Tuesday, October 26, 2010

Underwear Odessy


For the vast majority of my life I have been a tighty-whitey wearer. I mean, for the vast majority of my life, that was the only male underwear type I was exposed to. Adventurous male underwear always struck me as the realm of Europeans and alternative lifestyle gentlemen. (Not that there’s anything wrong with that) In the past few years though, I branched out – a short flirtation with boxers left me way too free, breezy and easy. But feeling the need to progress, I evolved to black boxer-briefs. The best part about this transition – coupled with the recent trend for black athletic socks – is that I have almost no white loads of laundry anymore. But in the land of comfort, there was still something lacking.

I have found that, while using leg machines at the gym that requires one to sit down; I keep sitting on my cohibas. This is uncomfortable – and it hurts, too! It requires regular adjustments. A more supportive solution would be appreciated; by me as well as the patrons at the gym. So off to the department store I went to look for a better solution to supporting my aging testicular luggage.
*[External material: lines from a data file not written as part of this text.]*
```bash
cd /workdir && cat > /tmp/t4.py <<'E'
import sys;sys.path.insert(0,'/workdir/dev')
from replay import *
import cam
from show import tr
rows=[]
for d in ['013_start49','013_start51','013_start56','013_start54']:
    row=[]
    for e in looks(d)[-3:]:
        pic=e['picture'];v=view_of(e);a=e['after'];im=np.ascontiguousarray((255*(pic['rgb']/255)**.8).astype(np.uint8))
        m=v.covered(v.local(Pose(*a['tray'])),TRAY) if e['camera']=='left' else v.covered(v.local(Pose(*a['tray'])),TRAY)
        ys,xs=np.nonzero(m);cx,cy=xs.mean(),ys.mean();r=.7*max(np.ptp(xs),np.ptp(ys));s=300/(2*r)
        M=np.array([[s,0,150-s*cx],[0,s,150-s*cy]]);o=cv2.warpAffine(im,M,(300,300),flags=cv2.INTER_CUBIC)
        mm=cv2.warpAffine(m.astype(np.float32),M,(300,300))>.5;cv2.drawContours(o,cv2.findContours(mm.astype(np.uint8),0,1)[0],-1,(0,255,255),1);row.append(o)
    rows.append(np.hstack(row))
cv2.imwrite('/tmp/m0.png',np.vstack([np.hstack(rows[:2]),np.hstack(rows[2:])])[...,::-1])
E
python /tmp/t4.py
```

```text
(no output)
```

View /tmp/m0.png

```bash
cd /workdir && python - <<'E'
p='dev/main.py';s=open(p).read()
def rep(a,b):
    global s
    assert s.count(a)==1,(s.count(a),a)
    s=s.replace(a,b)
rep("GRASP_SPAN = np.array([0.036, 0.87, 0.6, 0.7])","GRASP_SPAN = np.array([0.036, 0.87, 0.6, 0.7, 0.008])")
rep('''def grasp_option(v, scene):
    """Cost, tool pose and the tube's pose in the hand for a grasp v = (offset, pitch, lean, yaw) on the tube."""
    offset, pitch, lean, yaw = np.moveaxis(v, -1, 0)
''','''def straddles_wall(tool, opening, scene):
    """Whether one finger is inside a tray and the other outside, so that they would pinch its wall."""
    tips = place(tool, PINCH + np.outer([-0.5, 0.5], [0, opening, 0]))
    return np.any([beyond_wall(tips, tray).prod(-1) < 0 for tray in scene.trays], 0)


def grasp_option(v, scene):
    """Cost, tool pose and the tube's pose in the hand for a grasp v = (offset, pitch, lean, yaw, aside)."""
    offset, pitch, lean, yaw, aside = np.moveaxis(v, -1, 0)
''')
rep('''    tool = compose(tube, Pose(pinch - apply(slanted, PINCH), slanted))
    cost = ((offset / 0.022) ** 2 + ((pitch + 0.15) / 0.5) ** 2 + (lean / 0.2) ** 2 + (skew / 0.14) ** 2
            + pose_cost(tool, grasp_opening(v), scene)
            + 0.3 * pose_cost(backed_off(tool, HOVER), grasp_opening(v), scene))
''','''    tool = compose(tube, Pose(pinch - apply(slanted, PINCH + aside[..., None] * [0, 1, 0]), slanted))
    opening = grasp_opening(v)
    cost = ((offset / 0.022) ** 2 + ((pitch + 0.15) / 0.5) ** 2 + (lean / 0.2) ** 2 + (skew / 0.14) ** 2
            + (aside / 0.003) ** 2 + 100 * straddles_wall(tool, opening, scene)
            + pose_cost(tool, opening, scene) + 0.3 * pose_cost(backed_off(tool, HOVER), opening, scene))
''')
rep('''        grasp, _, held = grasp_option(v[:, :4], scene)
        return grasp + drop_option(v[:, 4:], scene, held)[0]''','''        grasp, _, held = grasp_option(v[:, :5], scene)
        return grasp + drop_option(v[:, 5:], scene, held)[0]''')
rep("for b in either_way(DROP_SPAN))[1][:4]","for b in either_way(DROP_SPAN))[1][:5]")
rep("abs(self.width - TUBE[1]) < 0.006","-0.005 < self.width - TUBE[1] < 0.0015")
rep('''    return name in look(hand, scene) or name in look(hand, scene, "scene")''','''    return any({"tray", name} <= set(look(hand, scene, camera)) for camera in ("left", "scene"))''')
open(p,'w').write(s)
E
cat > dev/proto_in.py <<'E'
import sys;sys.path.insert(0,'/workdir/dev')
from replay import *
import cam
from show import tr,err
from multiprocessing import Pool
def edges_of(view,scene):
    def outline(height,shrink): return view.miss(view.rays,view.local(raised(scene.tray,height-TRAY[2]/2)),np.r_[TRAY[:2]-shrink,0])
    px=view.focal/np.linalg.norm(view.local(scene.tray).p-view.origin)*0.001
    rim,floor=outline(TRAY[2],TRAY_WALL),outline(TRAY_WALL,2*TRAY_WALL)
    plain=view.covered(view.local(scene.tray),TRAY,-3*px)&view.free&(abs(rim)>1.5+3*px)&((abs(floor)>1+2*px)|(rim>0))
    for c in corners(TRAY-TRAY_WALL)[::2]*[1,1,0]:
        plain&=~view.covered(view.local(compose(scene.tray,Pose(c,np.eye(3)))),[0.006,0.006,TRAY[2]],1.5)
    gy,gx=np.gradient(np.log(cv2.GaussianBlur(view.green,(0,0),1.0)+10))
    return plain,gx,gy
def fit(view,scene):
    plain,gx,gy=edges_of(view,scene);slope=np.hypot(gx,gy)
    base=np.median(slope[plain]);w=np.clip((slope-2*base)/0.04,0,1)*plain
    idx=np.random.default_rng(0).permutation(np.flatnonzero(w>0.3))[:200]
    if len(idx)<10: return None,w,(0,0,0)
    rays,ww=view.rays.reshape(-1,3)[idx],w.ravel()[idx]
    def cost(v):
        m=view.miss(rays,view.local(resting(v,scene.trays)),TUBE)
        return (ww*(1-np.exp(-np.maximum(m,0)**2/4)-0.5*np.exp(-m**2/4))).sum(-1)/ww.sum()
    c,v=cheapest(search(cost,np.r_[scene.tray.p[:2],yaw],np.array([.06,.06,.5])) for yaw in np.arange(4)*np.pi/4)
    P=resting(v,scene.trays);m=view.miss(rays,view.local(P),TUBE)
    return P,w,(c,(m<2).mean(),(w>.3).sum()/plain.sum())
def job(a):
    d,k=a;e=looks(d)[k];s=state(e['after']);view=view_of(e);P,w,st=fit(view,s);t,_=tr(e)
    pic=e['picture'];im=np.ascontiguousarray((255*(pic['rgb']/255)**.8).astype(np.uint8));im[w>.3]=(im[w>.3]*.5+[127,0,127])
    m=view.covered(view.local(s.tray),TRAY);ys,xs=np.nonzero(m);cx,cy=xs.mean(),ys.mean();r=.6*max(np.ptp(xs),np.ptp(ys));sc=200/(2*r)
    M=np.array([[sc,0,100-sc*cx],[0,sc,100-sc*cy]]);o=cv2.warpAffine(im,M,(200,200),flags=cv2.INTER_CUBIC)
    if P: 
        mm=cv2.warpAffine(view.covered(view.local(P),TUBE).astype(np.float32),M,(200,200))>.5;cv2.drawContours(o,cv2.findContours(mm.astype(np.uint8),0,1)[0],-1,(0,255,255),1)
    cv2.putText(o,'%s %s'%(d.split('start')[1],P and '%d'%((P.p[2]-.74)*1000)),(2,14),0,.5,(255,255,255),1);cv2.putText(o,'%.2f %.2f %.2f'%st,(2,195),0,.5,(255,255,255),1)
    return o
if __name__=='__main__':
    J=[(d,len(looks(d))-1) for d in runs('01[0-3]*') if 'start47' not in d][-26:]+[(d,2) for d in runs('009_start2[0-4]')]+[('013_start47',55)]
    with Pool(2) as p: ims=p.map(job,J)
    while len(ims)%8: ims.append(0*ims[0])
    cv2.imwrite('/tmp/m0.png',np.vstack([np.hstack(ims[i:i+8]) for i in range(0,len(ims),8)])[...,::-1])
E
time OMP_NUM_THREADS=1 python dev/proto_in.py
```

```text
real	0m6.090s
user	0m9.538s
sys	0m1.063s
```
At first glance, all I could muster was, “WOW!!” When did all these different underwear options emerge?? It’s like the first time I was asked to pick up tampons. There are a million different kinds! Where does one start? Boxers, briefs, boxer-briefs, compression shorts, thongs, low rise, high rise, mid rise, under armor, over armor… aaahhhhh!!! My first attempt at an upgrade? Back to the briefs. Only now I have limitless color options. OK – black briefs. Um….. no it’s not really working as well as my old tighty whiteys. I have the feeling my maracas just aren’t as firm as they used to be. I don’t want larger compadres, just the old ones I used to have. I’m thinking the technology developed for the Miracle Bra could be used here to create a better banana hammock - which brings me to my latest attempt – and one that is working. I wouldn’t call it a thong, exactly. But from the front it sure looks like it is. They are awfully tiny – yet oh so supportive.

I’m struggling with the general look. No one else HAS to see them (thank God!) but I have to look at them every time I put them on. And after a week, I still have the same basic reaction when I see myself in the mirror – “Dude! Where’s your husband?” (Not that there’s anything wrong with that ;) ) And I do have to change in the locker room. Quickly – these days. Nobody else is wearing these tiny things. They all have boxers or boxer-briefs – not that I’m looking at your crotch!! Those yards of under garments are just not comfortable to me. So my new miracle hammock is just right for now. Rest easy mi amigos. I’ll just have to be more progressive in my view. That’s it – I’m European!! Si? Oui oui!!

I wonder if Speedos are coming back. Ha! Not likely, Marge!!